Uranium spot prices are nearing 20-year highs, driven by surging demand for low-emissions energy. Around the world, from advanced economies to emerging markets, nuclear energy capacity is coming online at a pace not seen in decades. At COP28, 20 nations pledged to triple global nuclear energy capacity by 2050, a commitment that will require a $150 billion increase in investment.
Australia stands on the threshold of an unprecedented opportunity.
The time has come to unlock it.
This is no easy task, given the myriad of constraints and entrenched dogmas that are holding Australia back.
Prior to the rise of climate change as a mainstream political issue, Australia's anti-nuclear movement was a happy marriage of post-Vietnam War anti-nuclear weapons peace activism, and fossil fuel unions and workers.
Indeed, even well into this century, unions campaigned against nuclear power as a threat to coal jobs.
Many expected that climate change would see an evolution of the political left's position in Australia as has been experienced elsewhere, where nuclear is seen across the political spectrum as playing an important role in a clean energy economy.
But while Australian politics often follows or echoes the trends of the greater West, on this issue, the green left has convinced the industrial left that Australia can chart its own future.
Accordingly, nuclear power has become deeply partisan.

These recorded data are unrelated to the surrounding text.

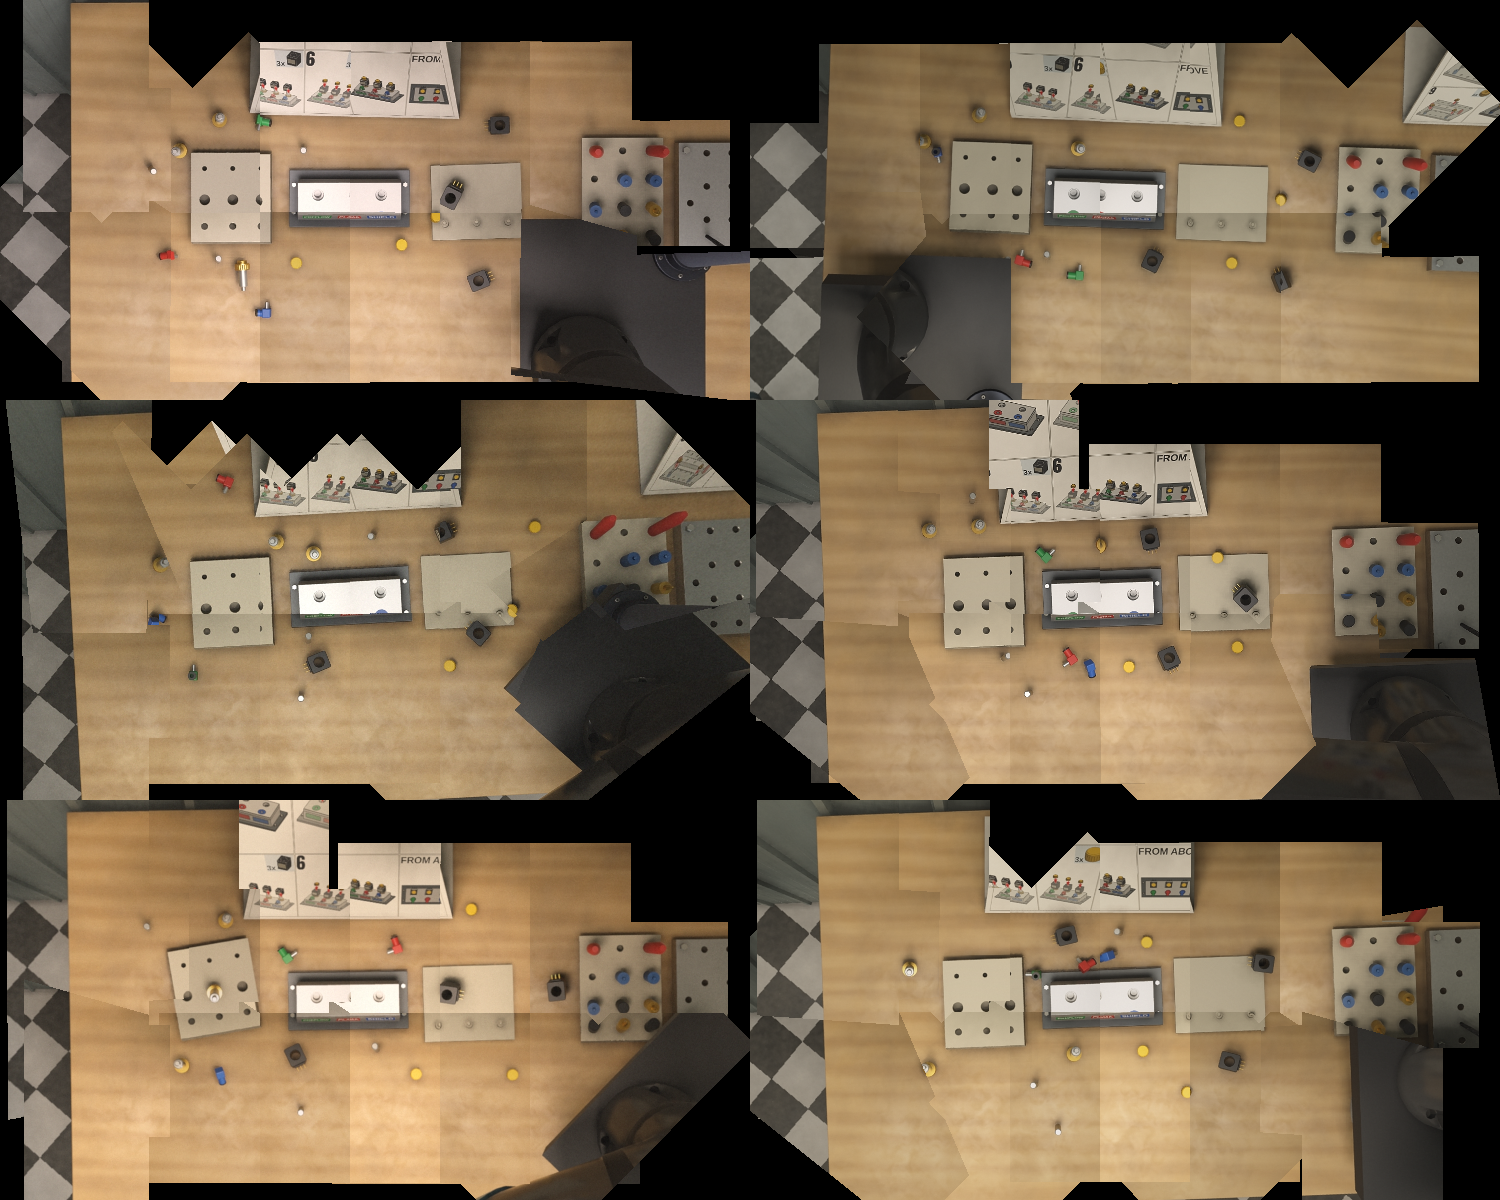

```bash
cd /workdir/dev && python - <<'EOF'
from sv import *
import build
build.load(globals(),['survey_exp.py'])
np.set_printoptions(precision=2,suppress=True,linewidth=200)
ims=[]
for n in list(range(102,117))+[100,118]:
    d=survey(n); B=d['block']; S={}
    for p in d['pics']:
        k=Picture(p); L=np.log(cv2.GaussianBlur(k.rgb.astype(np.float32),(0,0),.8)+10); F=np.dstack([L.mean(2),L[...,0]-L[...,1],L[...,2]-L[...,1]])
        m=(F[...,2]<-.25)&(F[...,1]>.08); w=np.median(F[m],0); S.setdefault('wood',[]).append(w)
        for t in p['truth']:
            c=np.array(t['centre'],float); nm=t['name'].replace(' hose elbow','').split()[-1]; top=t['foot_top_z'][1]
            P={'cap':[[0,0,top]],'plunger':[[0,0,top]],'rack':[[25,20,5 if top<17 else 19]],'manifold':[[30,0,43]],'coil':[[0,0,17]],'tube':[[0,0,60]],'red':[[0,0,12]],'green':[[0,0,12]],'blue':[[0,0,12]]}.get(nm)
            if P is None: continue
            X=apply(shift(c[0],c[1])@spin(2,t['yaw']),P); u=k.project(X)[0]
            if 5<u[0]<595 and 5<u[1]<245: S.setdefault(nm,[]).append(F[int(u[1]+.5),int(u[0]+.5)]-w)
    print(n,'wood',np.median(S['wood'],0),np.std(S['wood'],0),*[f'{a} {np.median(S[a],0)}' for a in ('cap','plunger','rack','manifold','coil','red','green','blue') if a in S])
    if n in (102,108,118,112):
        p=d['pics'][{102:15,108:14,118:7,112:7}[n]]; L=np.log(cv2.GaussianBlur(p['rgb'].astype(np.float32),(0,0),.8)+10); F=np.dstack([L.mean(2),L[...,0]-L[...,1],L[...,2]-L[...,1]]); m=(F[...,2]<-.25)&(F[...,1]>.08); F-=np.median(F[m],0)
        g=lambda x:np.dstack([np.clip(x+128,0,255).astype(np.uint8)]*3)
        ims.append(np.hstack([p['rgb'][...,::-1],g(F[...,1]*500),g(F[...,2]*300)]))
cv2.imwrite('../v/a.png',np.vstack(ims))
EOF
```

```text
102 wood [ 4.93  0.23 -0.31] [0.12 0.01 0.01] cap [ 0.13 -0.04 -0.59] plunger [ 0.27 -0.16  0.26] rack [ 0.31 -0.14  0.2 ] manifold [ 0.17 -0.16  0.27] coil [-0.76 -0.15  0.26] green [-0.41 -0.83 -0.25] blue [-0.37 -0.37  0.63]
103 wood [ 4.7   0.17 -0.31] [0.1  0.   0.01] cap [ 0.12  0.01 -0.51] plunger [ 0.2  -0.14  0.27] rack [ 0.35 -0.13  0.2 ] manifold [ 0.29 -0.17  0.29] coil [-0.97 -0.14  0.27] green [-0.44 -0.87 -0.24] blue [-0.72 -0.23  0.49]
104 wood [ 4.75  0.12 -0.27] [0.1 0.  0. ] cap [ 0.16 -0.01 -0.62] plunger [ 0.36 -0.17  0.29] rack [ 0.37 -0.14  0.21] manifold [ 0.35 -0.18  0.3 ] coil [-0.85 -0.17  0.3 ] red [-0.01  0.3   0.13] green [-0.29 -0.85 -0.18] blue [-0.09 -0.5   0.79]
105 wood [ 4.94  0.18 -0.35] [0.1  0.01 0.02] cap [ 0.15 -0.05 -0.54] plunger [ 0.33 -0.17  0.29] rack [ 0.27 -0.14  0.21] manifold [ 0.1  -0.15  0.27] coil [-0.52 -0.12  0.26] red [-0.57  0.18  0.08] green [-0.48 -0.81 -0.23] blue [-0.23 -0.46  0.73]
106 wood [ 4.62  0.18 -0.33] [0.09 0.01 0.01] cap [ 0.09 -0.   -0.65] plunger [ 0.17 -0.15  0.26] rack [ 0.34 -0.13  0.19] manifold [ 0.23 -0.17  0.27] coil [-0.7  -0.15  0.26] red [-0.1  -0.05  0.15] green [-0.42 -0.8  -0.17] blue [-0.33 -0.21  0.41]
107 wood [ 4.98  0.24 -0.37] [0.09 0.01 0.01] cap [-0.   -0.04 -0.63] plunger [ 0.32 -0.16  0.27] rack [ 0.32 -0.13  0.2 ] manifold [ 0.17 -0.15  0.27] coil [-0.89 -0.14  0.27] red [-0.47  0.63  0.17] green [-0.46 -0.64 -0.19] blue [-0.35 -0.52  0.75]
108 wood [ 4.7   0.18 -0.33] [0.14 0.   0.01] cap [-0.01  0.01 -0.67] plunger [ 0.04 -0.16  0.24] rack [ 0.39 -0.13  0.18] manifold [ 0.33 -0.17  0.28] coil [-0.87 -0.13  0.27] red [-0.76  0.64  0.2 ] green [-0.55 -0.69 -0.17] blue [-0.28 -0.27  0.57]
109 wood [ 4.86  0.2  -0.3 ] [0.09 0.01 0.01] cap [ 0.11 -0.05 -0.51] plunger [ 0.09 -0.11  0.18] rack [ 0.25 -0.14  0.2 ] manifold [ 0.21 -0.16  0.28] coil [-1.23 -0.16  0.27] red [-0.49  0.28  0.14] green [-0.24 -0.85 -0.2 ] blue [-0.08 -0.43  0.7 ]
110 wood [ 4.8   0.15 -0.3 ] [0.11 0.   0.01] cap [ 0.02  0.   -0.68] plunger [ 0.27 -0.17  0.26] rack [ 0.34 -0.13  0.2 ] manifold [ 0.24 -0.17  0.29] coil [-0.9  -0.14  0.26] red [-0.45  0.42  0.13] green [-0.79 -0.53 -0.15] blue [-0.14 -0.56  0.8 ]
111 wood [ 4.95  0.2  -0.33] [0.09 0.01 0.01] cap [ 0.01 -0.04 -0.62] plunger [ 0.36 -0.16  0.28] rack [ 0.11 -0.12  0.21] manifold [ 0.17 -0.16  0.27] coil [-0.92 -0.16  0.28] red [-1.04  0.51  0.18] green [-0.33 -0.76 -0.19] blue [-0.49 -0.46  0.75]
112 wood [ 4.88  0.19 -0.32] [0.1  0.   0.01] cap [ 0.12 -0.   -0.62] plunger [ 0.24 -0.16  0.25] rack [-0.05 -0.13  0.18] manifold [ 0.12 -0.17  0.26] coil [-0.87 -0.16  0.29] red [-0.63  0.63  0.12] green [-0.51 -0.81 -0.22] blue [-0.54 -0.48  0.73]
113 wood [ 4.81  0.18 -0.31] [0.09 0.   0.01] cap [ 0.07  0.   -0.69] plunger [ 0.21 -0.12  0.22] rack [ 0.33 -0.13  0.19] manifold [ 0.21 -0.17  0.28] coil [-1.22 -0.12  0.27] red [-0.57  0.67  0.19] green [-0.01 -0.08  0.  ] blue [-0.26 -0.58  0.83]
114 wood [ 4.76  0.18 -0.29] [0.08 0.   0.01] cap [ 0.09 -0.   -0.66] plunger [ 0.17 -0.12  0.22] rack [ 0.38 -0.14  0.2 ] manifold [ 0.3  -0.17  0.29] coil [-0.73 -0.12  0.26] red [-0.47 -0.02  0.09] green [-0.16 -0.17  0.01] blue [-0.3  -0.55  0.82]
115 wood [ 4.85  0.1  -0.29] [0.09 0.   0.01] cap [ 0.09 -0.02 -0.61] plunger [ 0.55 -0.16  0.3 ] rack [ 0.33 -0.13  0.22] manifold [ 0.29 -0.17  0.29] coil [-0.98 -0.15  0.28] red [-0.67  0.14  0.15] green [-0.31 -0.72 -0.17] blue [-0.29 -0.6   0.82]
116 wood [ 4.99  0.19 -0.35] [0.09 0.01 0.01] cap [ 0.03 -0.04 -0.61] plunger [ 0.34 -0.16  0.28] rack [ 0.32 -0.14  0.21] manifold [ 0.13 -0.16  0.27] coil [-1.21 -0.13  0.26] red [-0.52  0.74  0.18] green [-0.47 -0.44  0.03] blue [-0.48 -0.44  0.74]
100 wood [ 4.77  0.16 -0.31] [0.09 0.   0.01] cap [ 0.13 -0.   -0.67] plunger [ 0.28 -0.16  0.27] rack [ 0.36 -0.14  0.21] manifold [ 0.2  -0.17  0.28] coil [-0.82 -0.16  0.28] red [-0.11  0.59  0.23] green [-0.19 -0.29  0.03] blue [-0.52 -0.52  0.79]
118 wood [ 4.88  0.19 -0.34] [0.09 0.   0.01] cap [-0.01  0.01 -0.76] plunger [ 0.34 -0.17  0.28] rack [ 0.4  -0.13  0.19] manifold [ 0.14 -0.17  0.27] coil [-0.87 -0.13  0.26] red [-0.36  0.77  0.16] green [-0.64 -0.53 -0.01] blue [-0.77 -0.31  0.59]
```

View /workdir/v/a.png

The debate is no longer about safety and waste. Indeed, Australia has a reactor in Sydney, is getting nuclear-powered submarines, and has nuclear waste to deal with now, with more coming in the future. On nuclear power, state and federal governments argue it is not ideology, it is simple economics. But if this were true, they would remove legislative prohibitions. And that is all we ask..
But it is not just nuclear that has proved politically divisive. Energy policy as a whole has become intensely partisan, maiming governments and oppositions that propose bold solutions, and prematurely cutting down leaders who try to move the dial.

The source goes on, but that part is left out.